Hims and Hers Faces Class Action Over Compounded GLP 1 Claims. A class action lawsuit has been filed against Hims and Hers Health Inc., alleging false advertising in connection with the company's marketing of compounded GLP-1 medications for weight loss. The complaint alleges that Hims and Hers marketed its compounded semaglutide products as equivalent to FDA-approved medications like Ozempic and Wegovy, when the compounded versions have not undergone the same regulatory review for safety and efficacy.
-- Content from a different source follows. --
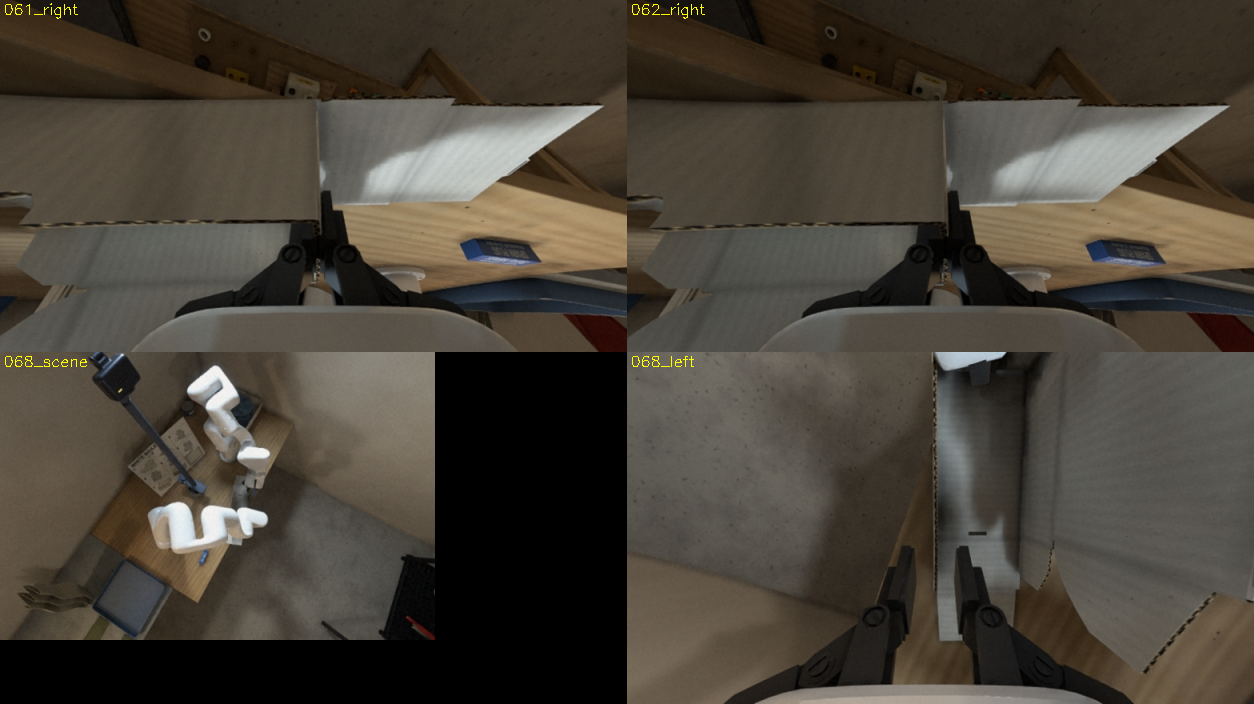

The lawsuit alleges that the company's advertising implied that compounded GLP-1 products would produce the same weight loss results as branded medications, without adequately disclosing the differences between compounded and FDA-approved products. The proliferation of telehealth platforms offering compounded versions of popular medications raises significant advertising and consumer protection concerns, and companies marketing compounded pharmaceuticals should carefully evaluate their advertising claims and ensure clear disclosures distinguishing compounded products from FDA-approved medications.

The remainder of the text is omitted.